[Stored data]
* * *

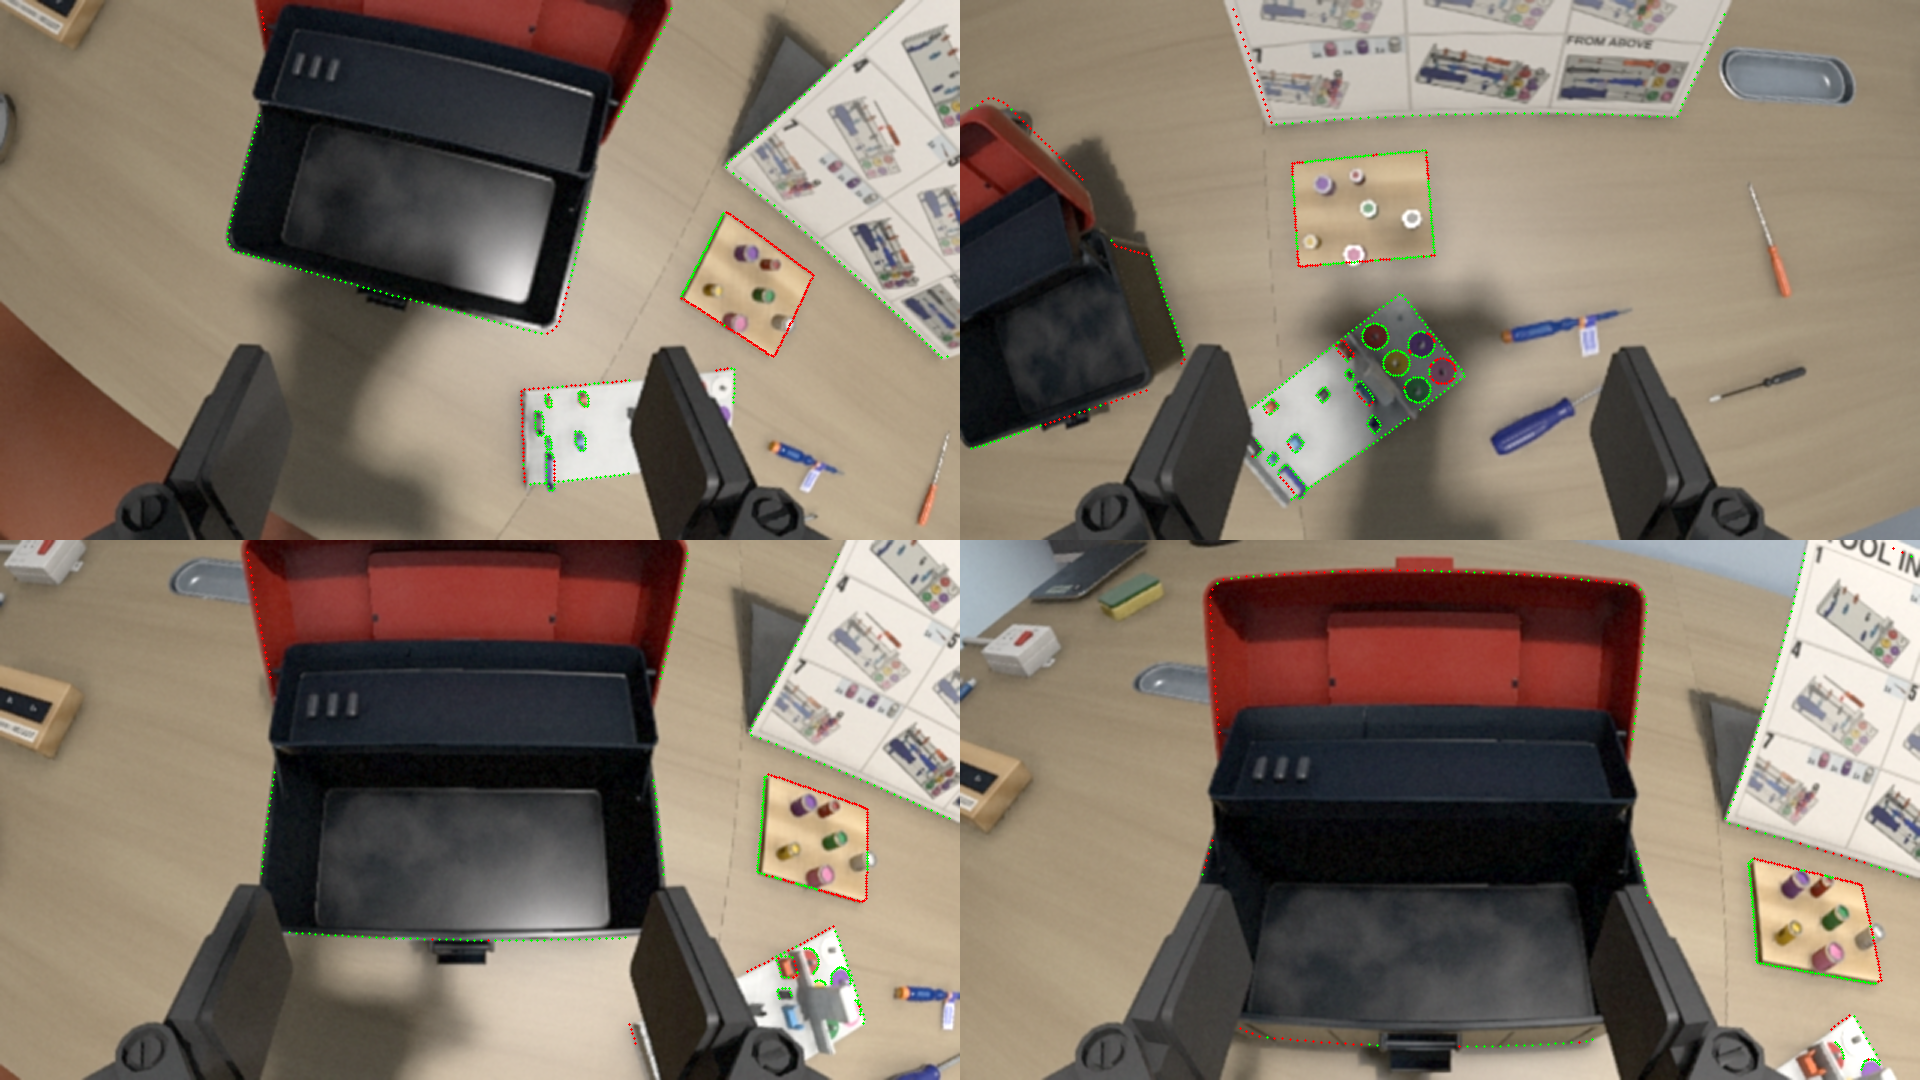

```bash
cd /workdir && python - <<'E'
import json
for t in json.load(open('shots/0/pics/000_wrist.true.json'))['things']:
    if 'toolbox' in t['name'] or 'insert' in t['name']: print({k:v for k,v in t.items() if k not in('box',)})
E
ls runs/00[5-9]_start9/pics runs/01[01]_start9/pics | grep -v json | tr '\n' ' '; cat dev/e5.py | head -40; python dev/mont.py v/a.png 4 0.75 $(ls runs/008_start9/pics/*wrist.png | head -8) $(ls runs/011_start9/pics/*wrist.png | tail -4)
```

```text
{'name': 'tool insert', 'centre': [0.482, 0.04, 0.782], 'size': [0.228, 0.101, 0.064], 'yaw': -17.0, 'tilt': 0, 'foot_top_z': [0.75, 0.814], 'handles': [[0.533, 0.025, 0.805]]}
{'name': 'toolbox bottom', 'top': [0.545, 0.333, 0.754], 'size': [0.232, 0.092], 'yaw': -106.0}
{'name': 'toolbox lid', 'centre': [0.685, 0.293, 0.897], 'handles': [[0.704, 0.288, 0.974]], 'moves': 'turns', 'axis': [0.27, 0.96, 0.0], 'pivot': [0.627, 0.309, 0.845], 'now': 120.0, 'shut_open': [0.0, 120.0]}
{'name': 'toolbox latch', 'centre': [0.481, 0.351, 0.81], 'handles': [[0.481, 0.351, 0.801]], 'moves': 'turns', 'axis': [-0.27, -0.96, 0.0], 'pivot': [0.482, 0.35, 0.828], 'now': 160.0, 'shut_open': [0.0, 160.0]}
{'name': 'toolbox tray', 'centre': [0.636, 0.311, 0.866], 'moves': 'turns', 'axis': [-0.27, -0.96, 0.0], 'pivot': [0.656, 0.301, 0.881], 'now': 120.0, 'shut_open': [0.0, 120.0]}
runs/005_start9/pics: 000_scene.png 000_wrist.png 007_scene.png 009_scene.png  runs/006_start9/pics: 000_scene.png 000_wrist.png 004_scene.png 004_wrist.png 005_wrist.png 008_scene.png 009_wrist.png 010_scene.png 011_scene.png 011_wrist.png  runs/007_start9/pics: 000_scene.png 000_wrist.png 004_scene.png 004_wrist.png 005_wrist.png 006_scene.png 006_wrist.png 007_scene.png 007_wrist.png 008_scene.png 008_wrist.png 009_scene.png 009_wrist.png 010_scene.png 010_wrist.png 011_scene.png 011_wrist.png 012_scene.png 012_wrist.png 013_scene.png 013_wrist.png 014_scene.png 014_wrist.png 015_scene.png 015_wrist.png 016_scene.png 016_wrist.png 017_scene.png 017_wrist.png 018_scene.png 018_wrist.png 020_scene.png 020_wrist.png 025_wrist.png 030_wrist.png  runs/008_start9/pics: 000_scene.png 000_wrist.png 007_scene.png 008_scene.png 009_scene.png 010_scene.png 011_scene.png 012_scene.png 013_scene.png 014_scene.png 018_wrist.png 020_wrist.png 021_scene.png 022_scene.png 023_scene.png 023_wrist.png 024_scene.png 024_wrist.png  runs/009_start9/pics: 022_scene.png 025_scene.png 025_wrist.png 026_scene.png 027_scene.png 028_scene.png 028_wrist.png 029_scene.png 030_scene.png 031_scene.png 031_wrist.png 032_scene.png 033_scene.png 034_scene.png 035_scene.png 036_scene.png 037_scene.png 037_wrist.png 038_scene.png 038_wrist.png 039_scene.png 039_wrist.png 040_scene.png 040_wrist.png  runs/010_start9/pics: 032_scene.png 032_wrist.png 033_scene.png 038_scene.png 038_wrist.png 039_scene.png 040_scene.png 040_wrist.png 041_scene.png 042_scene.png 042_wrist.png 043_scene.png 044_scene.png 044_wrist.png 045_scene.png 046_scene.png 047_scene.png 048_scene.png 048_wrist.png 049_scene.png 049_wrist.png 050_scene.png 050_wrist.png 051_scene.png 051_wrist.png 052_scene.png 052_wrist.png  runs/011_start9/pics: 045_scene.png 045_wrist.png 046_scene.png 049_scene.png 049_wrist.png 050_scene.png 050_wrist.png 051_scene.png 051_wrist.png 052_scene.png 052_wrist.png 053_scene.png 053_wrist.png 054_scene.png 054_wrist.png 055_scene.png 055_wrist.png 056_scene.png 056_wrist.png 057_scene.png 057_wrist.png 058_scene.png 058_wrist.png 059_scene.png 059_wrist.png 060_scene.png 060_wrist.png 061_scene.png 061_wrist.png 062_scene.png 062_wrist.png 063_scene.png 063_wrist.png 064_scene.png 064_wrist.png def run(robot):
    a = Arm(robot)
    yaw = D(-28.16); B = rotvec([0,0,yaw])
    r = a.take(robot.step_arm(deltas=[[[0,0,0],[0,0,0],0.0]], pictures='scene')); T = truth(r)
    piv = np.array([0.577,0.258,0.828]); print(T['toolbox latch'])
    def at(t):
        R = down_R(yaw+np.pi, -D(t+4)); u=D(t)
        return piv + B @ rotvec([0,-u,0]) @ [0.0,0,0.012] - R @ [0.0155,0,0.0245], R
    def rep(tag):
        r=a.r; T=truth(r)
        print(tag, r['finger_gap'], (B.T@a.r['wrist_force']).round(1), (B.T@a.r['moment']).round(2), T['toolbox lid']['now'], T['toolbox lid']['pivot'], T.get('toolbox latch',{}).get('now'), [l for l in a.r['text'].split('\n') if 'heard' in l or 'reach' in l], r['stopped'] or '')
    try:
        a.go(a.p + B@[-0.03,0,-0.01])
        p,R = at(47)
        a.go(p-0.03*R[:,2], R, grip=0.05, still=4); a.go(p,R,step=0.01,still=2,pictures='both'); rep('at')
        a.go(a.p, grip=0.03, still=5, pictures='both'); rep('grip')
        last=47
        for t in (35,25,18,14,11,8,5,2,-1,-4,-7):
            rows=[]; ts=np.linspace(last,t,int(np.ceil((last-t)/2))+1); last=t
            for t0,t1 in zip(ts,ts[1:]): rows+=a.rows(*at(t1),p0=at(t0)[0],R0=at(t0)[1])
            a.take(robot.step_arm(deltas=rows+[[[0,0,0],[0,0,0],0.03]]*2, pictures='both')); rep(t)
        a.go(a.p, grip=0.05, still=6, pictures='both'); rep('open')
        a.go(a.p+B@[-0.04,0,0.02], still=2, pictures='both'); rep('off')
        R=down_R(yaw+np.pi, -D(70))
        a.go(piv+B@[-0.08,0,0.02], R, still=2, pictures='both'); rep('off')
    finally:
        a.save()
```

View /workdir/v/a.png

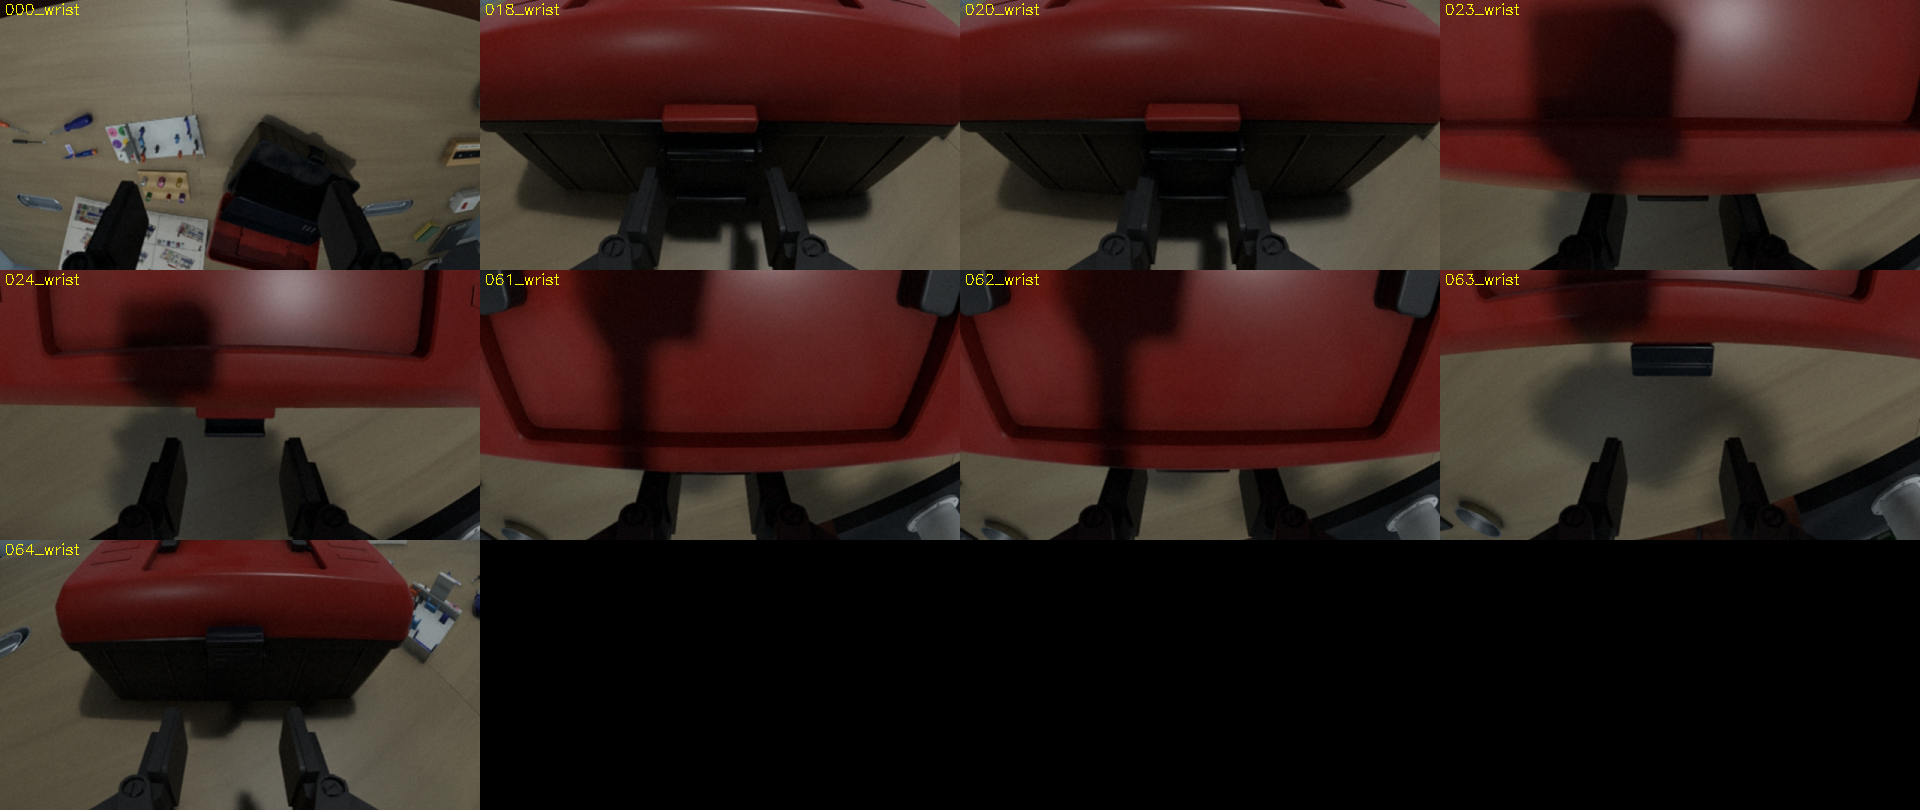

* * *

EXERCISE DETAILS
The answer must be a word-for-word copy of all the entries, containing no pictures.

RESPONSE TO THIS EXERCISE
```bash
cd /workdir && python - <<'E'
import json
for t in json.load(open('shots/0/pics/000_wrist.true.json'))['things']:
    if 'toolbox' in t['name'] or 'insert' in t['name']: print({k:v for k,v in t.items() if k not in('box',)})
E
ls runs/00[5-9]_start9/pics runs/01[01]_start9/pics | grep -v json | tr '\n' ' '; cat dev/e5.py | head -40; python dev/mont.py v/a.png 4 0.75 $(ls runs/008_start9/pics/*wrist.png | head -8) $(ls runs/011_start9/pics/*wrist.png | tail -4)
```

```text
{'name': 'tool insert', 'centre': [0.482, 0.04, 0.782], 'size': [0.228, 0.101, 0.064], 'yaw': -17.0, 'tilt': 0, 'foot_top_z': [0.75, 0.814], 'handles': [[0.533, 0.025, 0.805]]}
{'name': 'toolbox bottom', 'top': [0.545, 0.333, 0.754], 'size': [0.232, 0.092], 'yaw': -106.0}
{'name': 'toolbox lid', 'centre': [0.685, 0.293, 0.897], 'handles': [[0.704, 0.288, 0.974]], 'moves': 'turns', 'axis': [0.27, 0.96, 0.0], 'pivot': [0.627, 0.309, 0.845], 'now': 120.0, 'shut_open': [0.0, 120.0]}
{'name': 'toolbox latch', 'centre': [0.481, 0.351, 0.81], 'handles': [[0.481, 0.351, 0.801]], 'moves': 'turns', 'axis': [-0.27, -0.96, 0.0], 'pivot': [0.482, 0.35, 0.828], 'now': 160.0, 'shut_open': [0.0, 160.0]}
{'name': 'toolbox tray', 'centre': [0.636, 0.311, 0.866], 'moves': 'turns', 'axis': [-0.27, -0.96, 0.0], 'pivot': [0.656, 0.301, 0.881], 'now': 120.0, 'shut_open': [0.0, 120.0]}
runs/005_start9/pics: 000_scene.png 000_wrist.png 007_scene.png 009_scene.png  runs/006_start9/pics: 000_scene.png 000_wrist.png 004_scene.png 004_wrist.png 005_wrist.png 008_scene.png 009_wrist.png 010_scene.png 011_scene.png 011_wrist.png  runs/007_start9/pics: 000_scene.png 000_wrist.png 004_scene.png 004_wrist.png 005_wrist.png 006_scene.png 006_wrist.png 007_scene.png 007_wrist.png 008_scene.png 008_wrist.png 009_scene.png 009_wrist.png 010_scene.png 010_wrist.png 011_scene.png 011_wrist.png 012_scene.png 012_wrist.png 013_scene.png 013_wrist.png 014_scene.png 014_wrist.png 015_scene.png 015_wrist.png 016_scene.png 016_wrist.png 017_scene.png 017_wrist.png 018_scene.png 018_wrist.png 020_scene.png 020_wrist.png 025_wrist.png 030_wrist.png  runs/008_start9/pics: 000_scene.png 000_wrist.png 007_scene.png 008_scene.png 009_scene.png 010_scene.png 011_scene.png 012_scene.png 013_scene.png 014_scene.png 018_wrist.png 020_wrist.png 021_scene.png 022_scene.png 023_scene.png 023_wrist.png 024_scene.png 024_wrist.png  runs/009_start9/pics: 022_scene.png 025_scene.png 025_wrist.png 026_scene.png 027_scene.png 028_scene.png 028_wrist.png 029_scene.png 030_scene.png 031_scene.png 031_wrist.png 032_scene.png 033_scene.png 034_scene.png 035_scene.png 036_scene.png 037_scene.png 037_wrist.png 038_scene.png 038_wrist.png 039_scene.png 039_wrist.png 040_scene.png 040_wrist.png  runs/010_start9/pics: 032_scene.png 032_wrist.png 033_scene.png 038_scene.png 038_wrist.png 039_scene.png 040_scene.png 040_wrist.png 041_scene.png 042_scene.png 042_wrist.png 043_scene.png 044_scene.png 044_wrist.png 045_scene.png 046_scene.png 047_scene.png 048_scene.png 048_wrist.png 049_scene.png 049_wrist.png 050_scene.png 050_wrist.png 051_scene.png 051_wrist.png 052_scene.png 052_wrist.png  runs/011_start9/pics: 045_scene.png 045_wrist.png 046_scene.png 049_scene.png 049_wrist.png 050_scene.png 050_wrist.png 051_scene.png 051_wrist.png 052_scene.png 052_wrist.png 053_scene.png 053_wrist.png 054_scene.png 054_wrist.png 055_scene.png 055_wrist.png 056_scene.png 056_wrist.png 057_scene.png 057_wrist.png 058_scene.png 058_wrist.png 059_scene.png 059_wrist.png 060_scene.png 060_wrist.png 061_scene.png 061_wrist.png 062_scene.png 062_wrist.png 063_scene.png 063_wrist.png 064_scene.png 064_wrist.png def run(robot):
    a = Arm(robot)
    yaw = D(-28.16); B = rotvec([0,0,yaw])
    r = a.take(robot.step_arm(deltas=[[[0,0,0],[0,0,0],0.0]], pictures='scene')); T = truth(r)
    piv = np.array([0.577,0.258,0.828]); print(T['toolbox latch'])
    def at(t):
        R = down_R(yaw+np.pi, -D(t+4)); u=D(t)
        return piv + B @ rotvec([0,-u,0]) @ [0.0,0,0.012] - R @ [0.0155,0,0.0245], R
    def rep(tag):
        r=a.r; T=truth(r)
        print(tag, r['finger_gap'], (B.T@a.r['wrist_force']).round(1), (B.T@a.r['moment']).round(2), T['toolbox lid']['now'], T['toolbox lid']['pivot'], T.get('toolbox latch',{}).get('now'), [l for l in a.r['text'].split('\n') if 'heard' in l or 'reach' in l], r['stopped'] or '')
    try:
        a.go(a.p + B@[-0.03,0,-0.01])
        p,R = at(47)
        a.go(p-0.03*R[:,2], R, grip=0.05, still=4); a.go(p,R,step=0.01,still=2,pictures='both'); rep('at')
        a.go(a.p, grip=0.03, still=5, pictures='both'); rep('grip')
        last=47
        for t in (35,25,18,14,11,8,5,2,-1,-4,-7):
            rows=[]; ts=np.linspace(last,t,int(np.ceil((last-t)/2))+1); last=t
            for t0,t1 in zip(ts,ts[1:]): rows+=a.rows(*at(t1),p0=at(t0)[0],R0=at(t0)[1])
            a.take(robot.step_arm(deltas=rows+[[[0,0,0],[0,0,0],0.03]]*2, pictures='both')); rep(t)
        a.go(a.p, grip=0.05, still=6, pictures='both'); rep('open')
        a.go(a.p+B@[-0.04,0,0.02], still=2, pictures='both'); rep('off')
        R=down_R(yaw+np.pi, -D(70))
        a.go(piv+B@[-0.08,0,0.02], R, still=2, pictures='both'); rep('off')
    finally:
        a.save()
```

View /workdir/v/a.png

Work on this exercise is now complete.